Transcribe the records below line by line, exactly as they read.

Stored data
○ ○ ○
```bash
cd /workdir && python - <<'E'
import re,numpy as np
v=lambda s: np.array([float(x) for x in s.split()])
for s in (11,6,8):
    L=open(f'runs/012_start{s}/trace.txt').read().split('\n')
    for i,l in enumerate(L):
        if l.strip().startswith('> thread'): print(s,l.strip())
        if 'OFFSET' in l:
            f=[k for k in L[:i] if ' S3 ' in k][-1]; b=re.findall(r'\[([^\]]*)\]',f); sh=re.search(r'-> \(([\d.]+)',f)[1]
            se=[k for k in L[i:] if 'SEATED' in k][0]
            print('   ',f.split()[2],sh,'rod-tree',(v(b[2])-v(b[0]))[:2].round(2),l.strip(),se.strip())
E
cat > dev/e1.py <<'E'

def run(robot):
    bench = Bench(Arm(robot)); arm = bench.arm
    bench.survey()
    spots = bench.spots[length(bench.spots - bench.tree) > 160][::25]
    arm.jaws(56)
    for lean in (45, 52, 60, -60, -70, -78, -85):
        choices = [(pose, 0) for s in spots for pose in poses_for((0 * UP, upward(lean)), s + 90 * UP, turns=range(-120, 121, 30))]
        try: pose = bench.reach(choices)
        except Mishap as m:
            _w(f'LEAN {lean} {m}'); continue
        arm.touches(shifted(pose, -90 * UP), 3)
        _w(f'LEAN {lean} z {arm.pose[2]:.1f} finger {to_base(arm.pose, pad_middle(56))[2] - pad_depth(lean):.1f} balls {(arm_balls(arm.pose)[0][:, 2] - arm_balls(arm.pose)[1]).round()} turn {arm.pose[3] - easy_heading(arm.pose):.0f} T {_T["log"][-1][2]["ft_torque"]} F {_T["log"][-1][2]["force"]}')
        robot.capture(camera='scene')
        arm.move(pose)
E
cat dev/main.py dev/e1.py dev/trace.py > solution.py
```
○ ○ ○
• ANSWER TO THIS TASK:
```bash
cd /workdir && python - <<'E'
import re,numpy as np
v=lambda s: np.array([float(x) for x in s.split()])
for s in (11,6,8):
    L=open(f'runs/012_start{s}/trace.txt').read().split('\n')
    for i,l in enumerate(L):
        if l.strip().startswith('> thread'): print(s,l.strip())
        if 'OFFSET' in l:
            f=[k for k in L[:i] if ' S3 ' in k][-1]; b=re.findall(r'\[([^\]]*)\]',f); sh=re.search(r'-> \(([\d.]+)',f)[1]
            se=[k for k in L[i:] if 'SEATED' in k][0]
            print('   ',f.split()[2],sh,'rod-tree',(v(b[2])-v(b[0]))[:2].round(2),l.strip(),se.strip())
E
cat > dev/e1.py <<'E'

def run(robot):
    bench = Bench(Arm(robot)); arm = bench.arm
    bench.survey()
    spots = bench.spots[length(bench.spots - bench.tree) > 160][::25]
    arm.jaws(56)
    for lean in (45, 52, 60, -60, -70, -78, -85):
        choices = [(pose, 0) for s in spots for pose in poses_for((0 * UP, upward(lean)), s + 90 * UP, turns=range(-120, 121, 30))]
        try: pose = bench.reach(choices)
        except Mishap as m:
            _w(f'LEAN {lean} {m}'); continue
        arm.touches(shifted(pose, -90 * UP), 3)
        _w(f'LEAN {lean} z {arm.pose[2]:.1f} finger {to_base(arm.pose, pad_middle(56))[2] - pad_depth(lean):.1f} balls {(arm_balls(arm.pose)[0][:, 2] - arm_balls(arm.pose)[1]).round()} turn {arm.pose[3] - easy_heading(arm.pose):.0f} T {_T["log"][-1][2]["ft_torque"]} F {_T["log"][-1][2]["force"]}')
        robot.capture(camera='scene')
        arm.move(pose)
E
cat dev/main.py dev/e1.py dev/trace.py > solution.py
```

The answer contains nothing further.